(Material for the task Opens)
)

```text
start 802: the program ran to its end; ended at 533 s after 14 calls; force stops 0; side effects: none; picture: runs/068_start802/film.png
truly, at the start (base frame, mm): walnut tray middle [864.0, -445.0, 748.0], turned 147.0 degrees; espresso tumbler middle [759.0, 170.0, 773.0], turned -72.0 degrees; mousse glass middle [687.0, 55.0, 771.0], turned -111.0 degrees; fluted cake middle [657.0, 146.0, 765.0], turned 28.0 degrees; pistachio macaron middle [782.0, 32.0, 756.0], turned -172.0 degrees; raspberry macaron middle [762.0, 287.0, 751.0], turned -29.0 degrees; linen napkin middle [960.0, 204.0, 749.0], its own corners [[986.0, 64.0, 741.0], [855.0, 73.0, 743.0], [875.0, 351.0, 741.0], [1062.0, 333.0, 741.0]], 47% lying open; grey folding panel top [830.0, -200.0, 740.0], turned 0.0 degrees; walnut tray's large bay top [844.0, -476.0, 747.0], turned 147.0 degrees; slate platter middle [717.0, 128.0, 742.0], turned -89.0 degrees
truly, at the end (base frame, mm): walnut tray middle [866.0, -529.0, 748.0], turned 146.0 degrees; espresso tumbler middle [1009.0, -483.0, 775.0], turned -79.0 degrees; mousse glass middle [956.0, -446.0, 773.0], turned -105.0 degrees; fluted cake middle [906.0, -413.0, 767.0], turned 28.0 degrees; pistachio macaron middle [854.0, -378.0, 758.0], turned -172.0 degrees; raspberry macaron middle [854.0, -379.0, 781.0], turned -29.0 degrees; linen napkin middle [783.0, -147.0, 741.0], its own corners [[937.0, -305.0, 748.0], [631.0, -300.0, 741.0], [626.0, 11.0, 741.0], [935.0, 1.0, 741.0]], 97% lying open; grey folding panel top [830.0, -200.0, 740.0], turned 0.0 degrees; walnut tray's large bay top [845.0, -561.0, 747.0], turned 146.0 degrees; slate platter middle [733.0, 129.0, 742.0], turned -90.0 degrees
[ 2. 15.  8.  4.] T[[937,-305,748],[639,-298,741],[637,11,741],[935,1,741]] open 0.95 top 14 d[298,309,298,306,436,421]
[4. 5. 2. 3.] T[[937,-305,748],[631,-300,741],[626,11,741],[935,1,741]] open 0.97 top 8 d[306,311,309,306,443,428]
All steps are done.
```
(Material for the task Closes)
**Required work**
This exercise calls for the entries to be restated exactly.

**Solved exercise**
)

```text
start 802: the program ran to its end; ended at 533 s after 14 calls; force stops 0; side effects: none; picture: runs/068_start802/film.png
truly, at the start (base frame, mm): walnut tray middle [864.0, -445.0, 748.0], turned 147.0 degrees; espresso tumbler middle [759.0, 170.0, 773.0], turned -72.0 degrees; mousse glass middle [687.0, 55.0, 771.0], turned -111.0 degrees; fluted cake middle [657.0, 146.0, 765.0], turned 28.0 degrees; pistachio macaron middle [782.0, 32.0, 756.0], turned -172.0 degrees; raspberry macaron middle [762.0, 287.0, 751.0], turned -29.0 degrees; linen napkin middle [960.0, 204.0, 749.0], its own corners [[986.0, 64.0, 741.0], [855.0, 73.0, 743.0], [875.0, 351.0, 741.0], [1062.0, 333.0, 741.0]], 47% lying open; grey folding panel top [830.0, -200.0, 740.0], turned 0.0 degrees; walnut tray's large bay top [844.0, -476.0, 747.0], turned 147.0 degrees; slate platter middle [717.0, 128.0, 742.0], turned -89.0 degrees
truly, at the end (base frame, mm): walnut tray middle [866.0, -529.0, 748.0], turned 146.0 degrees; espresso tumbler middle [1009.0, -483.0, 775.0], turned -79.0 degrees; mousse glass middle [956.0, -446.0, 773.0], turned -105.0 degrees; fluted cake middle [906.0, -413.0, 767.0], turned 28.0 degrees; pistachio macaron middle [854.0, -378.0, 758.0], turned -172.0 degrees; raspberry macaron middle [854.0, -379.0, 781.0], turned -29.0 degrees; linen napkin middle [783.0, -147.0, 741.0], its own corners [[937.0, -305.0, 748.0], [631.0, -300.0, 741.0], [626.0, 11.0, 741.0], [935.0, 1.0, 741.0]], 97% lying open; grey folding panel top [830.0, -200.0, 740.0], turned 0.0 degrees; walnut tray's large bay top [845.0, -561.0, 747.0], turned 146.0 degrees; slate platter middle [733.0, 129.0, 742.0], turned -90.0 degrees
[ 2. 15.  8.  4.] T[[937,-305,748],[639,-298,741],[637,11,741],[935,1,741]] open 0.95 top 14 d[298,309,298,306,436,421]
[4. 5. 2. 3.] T[[937,-305,748],[631,-300,741],[626,11,741],[935,1,741]] open 0.97 top 8 d[306,311,309,306,443,428]
All steps are done.
```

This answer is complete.